December 21, 1994

Mr. Thomas J. Flaherty
The Fairchild Corporation
300 West Service Road
P.O. Box 10803 
Chantilly, VA 22021

Dear Tom:

This letter agreement modifies and supplements the Employment
Agreement dated April 8, 1993 between The Fairchild Corporation
("Fairchild") and you ("Agreement") as follows:

Change of Control:

If a "Change of  Control" (as defined in the attached Exhibit A)
of Fairchild occurs during a three year period from the date of
this letter while you are still an employee of Fairchild, you
shall be entitled to receive a sum equal to two times your then
current total annual compensation (including base salary and
incentive compensation target, earned or unearned), payable one-
half on the date of change of control (the "first change
payment") and, as long as your employment continues, one-half
over a one year period in four equal quarterly installments,
commencing three months after the date of change of control (the
"second change payments"), except that in the event your
employment is terminated without cause during said one year
period (or in the event you terminate your employment during said
one year period for "good reason" as defined below), you shall be
entitled to receive immediately the first change payment (if not
already paid), any second change payments accrued to date of
termination but not yet paid, and any severance payments payable
to you under the Agreement, but shall not be entitled to any
further second change payments not then due and payable.  "Good
reason" includes any action by Fairchild (or a successor company)
which results in a reduction in your compensation, position,
authority, duties or responsibilities such that your senior
management opportunities are substantially lessened, or which
results in your primary place of employment being relocated more
than  35 miles from the current Dulles Airport location.  No sum
payable to you upon change of control shall limit or affect your
entitlement to base salary or incentive compensation for all
periods during which you are employed by Fairchild.
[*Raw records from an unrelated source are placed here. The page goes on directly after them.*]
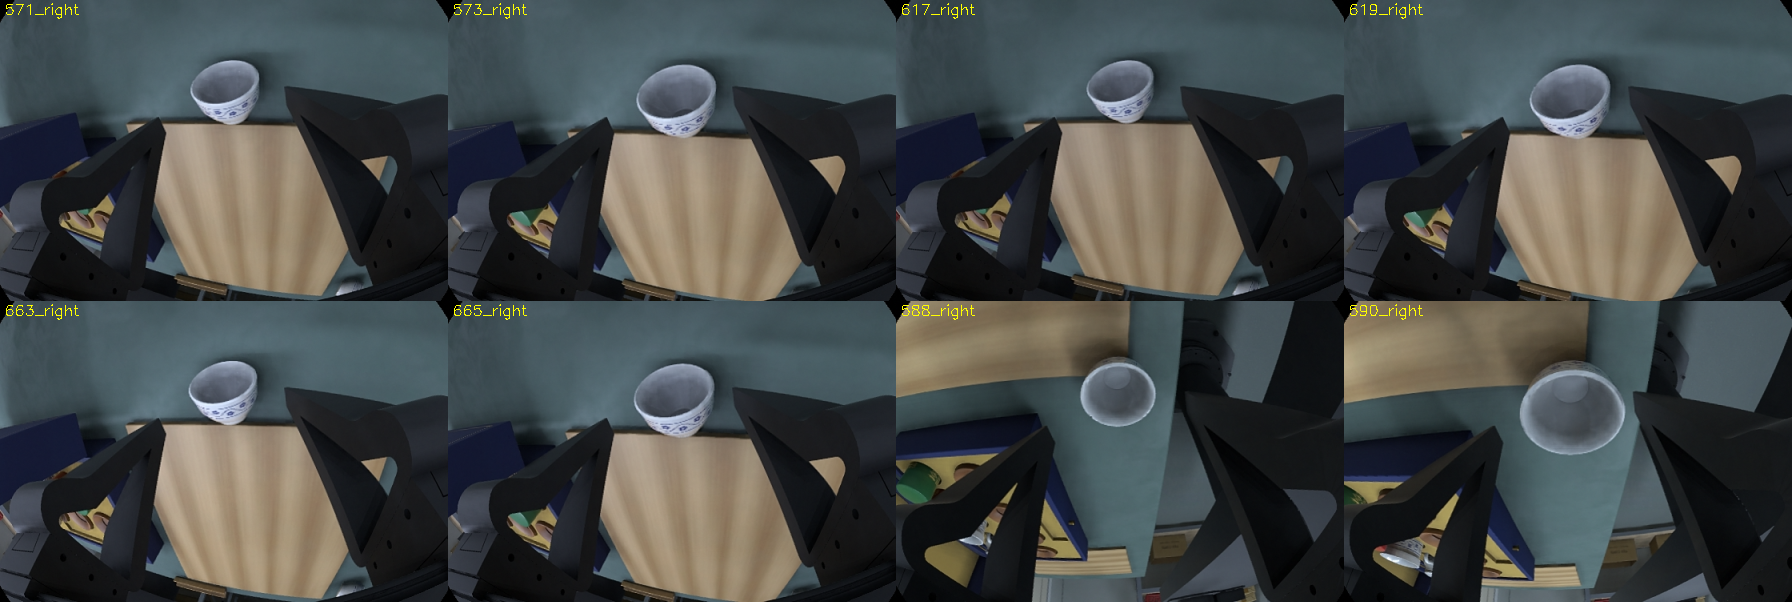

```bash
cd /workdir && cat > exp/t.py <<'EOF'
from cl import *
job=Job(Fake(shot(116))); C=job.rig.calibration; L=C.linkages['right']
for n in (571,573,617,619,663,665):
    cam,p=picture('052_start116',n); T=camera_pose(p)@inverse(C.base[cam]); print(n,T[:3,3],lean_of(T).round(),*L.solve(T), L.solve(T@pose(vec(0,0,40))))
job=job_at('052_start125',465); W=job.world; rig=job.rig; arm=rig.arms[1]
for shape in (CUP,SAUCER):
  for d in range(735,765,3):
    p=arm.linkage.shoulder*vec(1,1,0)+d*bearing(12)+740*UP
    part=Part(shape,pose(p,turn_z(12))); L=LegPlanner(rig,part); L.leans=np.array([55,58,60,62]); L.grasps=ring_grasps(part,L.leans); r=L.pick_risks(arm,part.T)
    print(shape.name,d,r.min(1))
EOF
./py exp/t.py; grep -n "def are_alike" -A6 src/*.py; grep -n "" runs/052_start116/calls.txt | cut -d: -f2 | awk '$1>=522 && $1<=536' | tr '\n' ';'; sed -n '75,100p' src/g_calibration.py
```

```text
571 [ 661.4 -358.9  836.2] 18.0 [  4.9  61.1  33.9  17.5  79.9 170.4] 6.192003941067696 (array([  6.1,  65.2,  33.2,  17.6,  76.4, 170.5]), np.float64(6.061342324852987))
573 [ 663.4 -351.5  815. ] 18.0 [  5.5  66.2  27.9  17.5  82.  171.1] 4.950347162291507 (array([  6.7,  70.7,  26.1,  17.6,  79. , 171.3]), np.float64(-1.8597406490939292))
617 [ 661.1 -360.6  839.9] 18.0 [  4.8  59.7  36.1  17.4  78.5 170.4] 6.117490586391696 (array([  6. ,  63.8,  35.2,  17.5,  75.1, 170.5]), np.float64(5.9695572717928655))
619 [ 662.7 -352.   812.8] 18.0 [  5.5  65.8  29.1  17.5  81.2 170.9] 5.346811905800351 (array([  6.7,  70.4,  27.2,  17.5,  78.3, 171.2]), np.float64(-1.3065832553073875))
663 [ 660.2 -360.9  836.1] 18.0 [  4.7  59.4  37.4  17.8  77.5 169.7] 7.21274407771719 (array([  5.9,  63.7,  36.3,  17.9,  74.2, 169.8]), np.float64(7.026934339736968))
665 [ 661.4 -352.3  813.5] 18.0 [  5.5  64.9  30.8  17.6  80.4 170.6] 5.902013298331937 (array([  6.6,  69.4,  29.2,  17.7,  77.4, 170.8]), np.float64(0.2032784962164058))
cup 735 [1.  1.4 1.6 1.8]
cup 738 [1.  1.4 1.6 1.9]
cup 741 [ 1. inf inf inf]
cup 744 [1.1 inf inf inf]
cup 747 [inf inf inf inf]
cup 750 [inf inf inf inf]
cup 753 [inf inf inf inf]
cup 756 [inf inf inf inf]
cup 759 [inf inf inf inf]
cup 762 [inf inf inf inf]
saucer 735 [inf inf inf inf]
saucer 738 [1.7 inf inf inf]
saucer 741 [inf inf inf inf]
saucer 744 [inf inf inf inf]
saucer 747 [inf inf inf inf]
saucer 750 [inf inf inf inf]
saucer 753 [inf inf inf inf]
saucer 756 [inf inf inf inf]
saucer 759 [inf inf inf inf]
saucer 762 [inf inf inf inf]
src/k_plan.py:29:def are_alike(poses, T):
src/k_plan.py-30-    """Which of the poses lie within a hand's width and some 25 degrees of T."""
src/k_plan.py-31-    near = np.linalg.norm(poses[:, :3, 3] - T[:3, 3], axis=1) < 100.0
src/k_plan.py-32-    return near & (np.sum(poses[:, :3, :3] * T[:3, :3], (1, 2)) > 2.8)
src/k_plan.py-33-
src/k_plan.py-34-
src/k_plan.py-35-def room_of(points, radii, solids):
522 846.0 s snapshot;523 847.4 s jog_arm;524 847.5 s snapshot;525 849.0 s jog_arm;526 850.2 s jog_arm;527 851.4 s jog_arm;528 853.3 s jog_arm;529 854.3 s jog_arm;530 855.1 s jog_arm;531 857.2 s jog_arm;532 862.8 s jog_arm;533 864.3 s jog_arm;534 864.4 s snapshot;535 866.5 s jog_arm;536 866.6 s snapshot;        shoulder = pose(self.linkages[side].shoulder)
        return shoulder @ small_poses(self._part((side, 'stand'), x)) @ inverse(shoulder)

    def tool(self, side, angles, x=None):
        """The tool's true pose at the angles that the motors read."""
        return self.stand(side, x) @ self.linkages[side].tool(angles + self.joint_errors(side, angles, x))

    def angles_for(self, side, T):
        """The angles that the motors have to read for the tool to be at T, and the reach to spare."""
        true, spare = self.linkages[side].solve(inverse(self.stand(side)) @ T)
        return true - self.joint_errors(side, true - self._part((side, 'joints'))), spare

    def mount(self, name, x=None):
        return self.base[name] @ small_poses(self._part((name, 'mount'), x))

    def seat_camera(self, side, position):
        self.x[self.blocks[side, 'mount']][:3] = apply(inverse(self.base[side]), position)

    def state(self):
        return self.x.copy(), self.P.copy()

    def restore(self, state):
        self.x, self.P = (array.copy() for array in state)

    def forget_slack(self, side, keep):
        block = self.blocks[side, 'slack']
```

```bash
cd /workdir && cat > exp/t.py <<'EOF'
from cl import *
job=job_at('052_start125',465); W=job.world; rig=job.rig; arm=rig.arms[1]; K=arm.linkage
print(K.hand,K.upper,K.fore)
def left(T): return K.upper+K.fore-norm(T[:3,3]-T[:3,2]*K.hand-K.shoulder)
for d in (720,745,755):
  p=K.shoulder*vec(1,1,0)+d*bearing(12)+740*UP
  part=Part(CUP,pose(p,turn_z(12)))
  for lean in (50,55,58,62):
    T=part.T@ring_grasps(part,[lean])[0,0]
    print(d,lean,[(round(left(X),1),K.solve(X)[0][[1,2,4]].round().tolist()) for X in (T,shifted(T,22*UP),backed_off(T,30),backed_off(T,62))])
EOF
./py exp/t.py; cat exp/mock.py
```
In no event shall any amounts payable pursuant to this letter
agreement which are deemed to constitute "parachute payments" (as
defined in Section 280G of the Internal Revenue Code, as amended
by the Tax Reform Act of 1986, and as thereafter amended ("the
Code")), when added to any other payments which are deemed to
constitute "parachute payments", as defined in the Code, exceed
2.99 times your "base amount" (as defined in the Code).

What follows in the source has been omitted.